Spécialiste des propulseurs pour nano-satellites, l'entreprise française ThrustMe a installé son moteur NPT30-I2 sur un satellite du chinois Spacety lancé le 6 novembre depuis Taiyuan (Chine). Il s'agit du premier moteur ionique à iode du monde mis en orbite.

Lancé à bord d’une fusée chinoise Longue Marche 6 (CZ-6) le 6 novembre dernier depuis Taiyuan (Chine), le nano-satellite Beihangkongshi-1 (12U) du chinois Spacety est équipé d’un moteur ionique à grille NPT30-I2 de la start-up française ThrustMe. Une première mondiale pour un système de propulsion électrique à iode, affirme l’entreprise.

Alors que beaucoup d’entreprises développent des systèmes de propulsion électrique ayant recours à du xénon en guise de carburant, ThrustMe a fait le choix de l’iode. « Elle peut être stockée à l’état solide et ne nécessite pas de système de stockage complexe et coûteux à haute pression comme les carburants traditionnels (exemple : le xénon), indique l’entreprise dans un communiqué. Cela signifie également que le système de propulsion peut être livré avec le plein, ce qui simplifie grandement l’intégration et les tests. » ThrustMe affirme également que l’iode est moins chère à produire que le xénon, et donc plus simple à fournir dans de grandes quantités.

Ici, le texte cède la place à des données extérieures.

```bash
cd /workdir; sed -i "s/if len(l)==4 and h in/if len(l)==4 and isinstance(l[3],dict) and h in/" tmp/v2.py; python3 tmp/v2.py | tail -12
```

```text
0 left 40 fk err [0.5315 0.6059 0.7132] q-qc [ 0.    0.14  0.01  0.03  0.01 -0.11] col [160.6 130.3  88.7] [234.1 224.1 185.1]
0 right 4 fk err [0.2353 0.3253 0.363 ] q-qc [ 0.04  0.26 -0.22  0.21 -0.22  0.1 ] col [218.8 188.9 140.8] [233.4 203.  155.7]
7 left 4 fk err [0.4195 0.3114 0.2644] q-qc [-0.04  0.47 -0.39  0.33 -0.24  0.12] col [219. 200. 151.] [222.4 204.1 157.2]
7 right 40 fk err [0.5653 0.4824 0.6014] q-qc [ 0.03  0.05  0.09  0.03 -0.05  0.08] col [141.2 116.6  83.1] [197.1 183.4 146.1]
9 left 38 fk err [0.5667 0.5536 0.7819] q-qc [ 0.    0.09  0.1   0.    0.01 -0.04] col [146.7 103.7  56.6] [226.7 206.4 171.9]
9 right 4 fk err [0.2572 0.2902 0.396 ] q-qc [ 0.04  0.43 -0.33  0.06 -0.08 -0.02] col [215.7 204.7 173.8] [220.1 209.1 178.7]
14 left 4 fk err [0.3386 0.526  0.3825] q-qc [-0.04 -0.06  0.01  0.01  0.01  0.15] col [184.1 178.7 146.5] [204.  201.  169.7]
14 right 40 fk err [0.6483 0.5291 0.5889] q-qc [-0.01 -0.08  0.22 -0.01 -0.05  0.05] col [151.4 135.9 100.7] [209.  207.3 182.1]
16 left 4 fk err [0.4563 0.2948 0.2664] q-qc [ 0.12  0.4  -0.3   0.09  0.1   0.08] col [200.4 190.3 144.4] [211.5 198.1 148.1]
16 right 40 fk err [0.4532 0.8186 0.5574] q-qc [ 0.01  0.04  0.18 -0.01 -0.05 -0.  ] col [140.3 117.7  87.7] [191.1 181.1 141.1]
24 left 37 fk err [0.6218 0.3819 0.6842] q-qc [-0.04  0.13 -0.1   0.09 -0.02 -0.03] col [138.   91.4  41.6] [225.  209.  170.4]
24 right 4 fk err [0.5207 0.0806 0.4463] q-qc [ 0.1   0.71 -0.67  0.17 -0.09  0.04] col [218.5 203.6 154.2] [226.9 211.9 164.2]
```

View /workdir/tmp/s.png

Le moteur ionique de ThrustMe est bâti sur une architecture dite « à grilles ». Chauffée, l'iode passe de l'état solide dans lequel elle est stockée à l'état gazeux. Le gaz est alors emmené dans une chambre dans laquelle sont accélérés des électrons. Ceux-ci-frappent les atomes d'iode qui perdent un électron et s'ionisent. Des grilles situées en sortie du propulseur créent un champ électrique qui accélère les ions. Ceux-ci sont propulsés en dehors du moteur et créent une poussée.

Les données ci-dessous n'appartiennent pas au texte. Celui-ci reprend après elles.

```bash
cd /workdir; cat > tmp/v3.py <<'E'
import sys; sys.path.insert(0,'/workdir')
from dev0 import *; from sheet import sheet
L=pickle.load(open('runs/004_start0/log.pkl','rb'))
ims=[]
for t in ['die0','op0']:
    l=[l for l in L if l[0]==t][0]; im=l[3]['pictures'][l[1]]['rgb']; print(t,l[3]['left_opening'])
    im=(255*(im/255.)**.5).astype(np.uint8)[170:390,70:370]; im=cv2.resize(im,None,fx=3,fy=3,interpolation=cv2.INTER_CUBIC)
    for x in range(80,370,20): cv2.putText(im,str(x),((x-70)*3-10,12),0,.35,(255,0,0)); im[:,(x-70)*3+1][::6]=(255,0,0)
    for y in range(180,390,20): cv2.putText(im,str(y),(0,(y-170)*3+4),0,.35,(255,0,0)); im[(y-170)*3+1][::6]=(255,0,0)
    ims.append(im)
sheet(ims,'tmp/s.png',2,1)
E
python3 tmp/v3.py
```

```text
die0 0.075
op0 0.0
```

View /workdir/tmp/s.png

Du moteur à gaz froid au moteur ionique

ThrustMe avait déjà équipé le satellite Xiaoxiang 1(08) de Spacety lancé l’année dernière lors d’un vol de démonstration. Mais le propulseur testé n’était pas un moteur ionique. Il s’agissait d’un propulseur à gaz froid I2T5 de ThrustMe. Le principe : un système électrique chauffant sublime l’iode qui est projeté hors d'une tuyère, générant ainsi la poussée qui permet au satellite de manœuvrer.

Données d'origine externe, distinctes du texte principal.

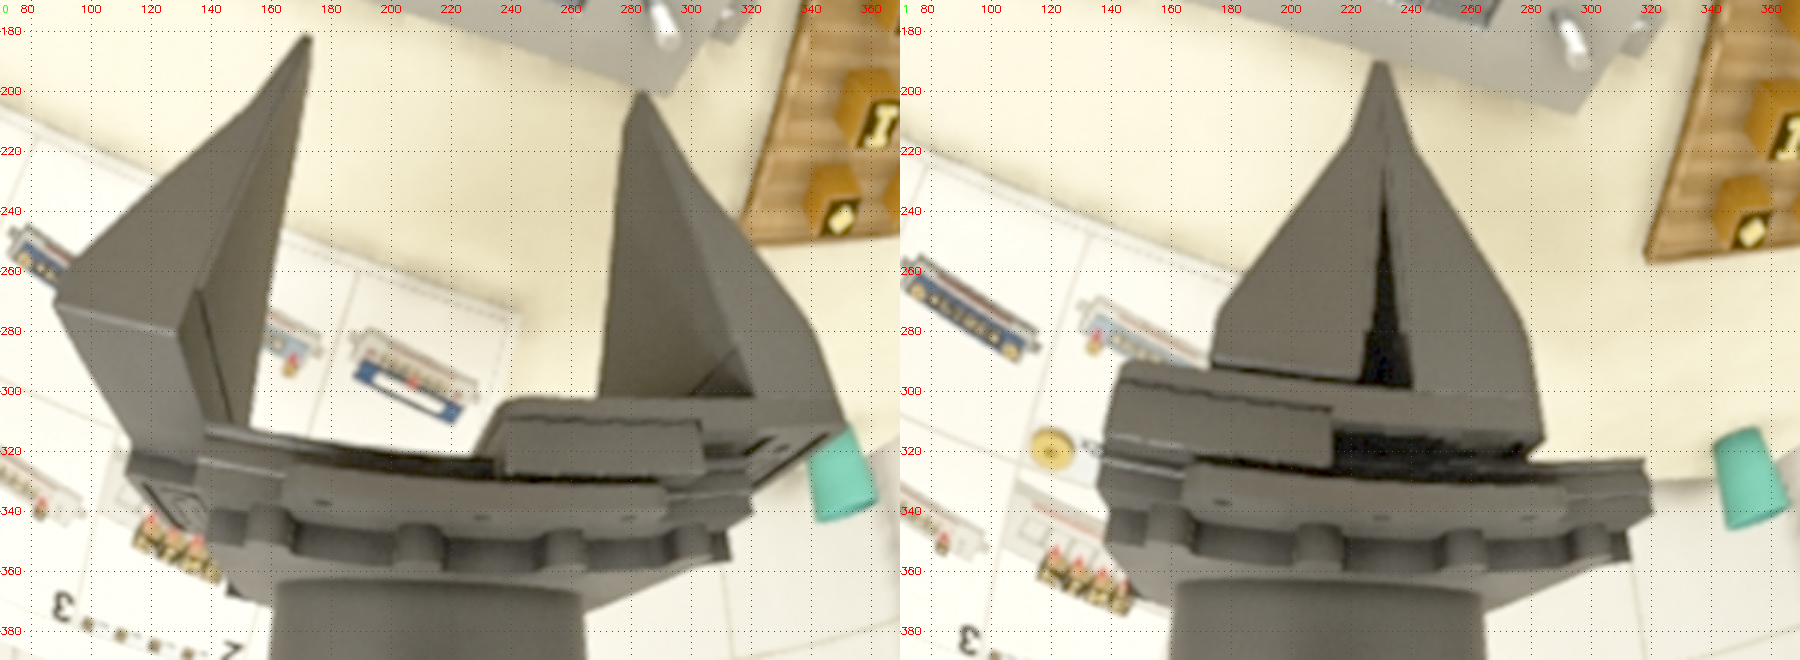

« L’année dernière, nous avons testé des technologies critiques pour le stockage, la distribution et la sublimation de l’iode (…), précise l’entreprise dans un communiqué. Cette fois, nous allons tester les pleines capacités de notre système de propulsion électrique NPT30-I2 et réaliser des manœuvres orbitales avancées. »

Après ce vol de démonstration, les entreprises entendent poursuivre une collaboration commerciale. Spacety indique avoir « déjà commandé plusieurs » moteurs ioniques NPT30-I2 de ThrustMe pour équiper sa future constellation Synthetic Aperture Radar (SAR) dont le déploiement en orbite devrait démarrer en cette fin année. Grâce à des antennes radar, le but de SAR est de créer des reconstructions en 2D et 3D de paysages ou de villes.

Exotrail rejoint ThrustMe en orbite

Cette mise en orbite du satellite de Spacety équipé du moteur ionique de ThrustMe a précédé d'un jour celle du satellite de Nanoavionics - fabricant lituanien de nano-satellites -, équipé d'un moteur ionique fourni par Exotrail, une autre start-up française. Celle-ci avait livré son propulseur ionique en septembre 2019. Initialement prévu en novembre 2019 à bord d’un lanceur indien PSLV, le lancement a été repoussé à fin mars 2020, puis ultérieurement. Il est finalement parti le 7 novembre dernier.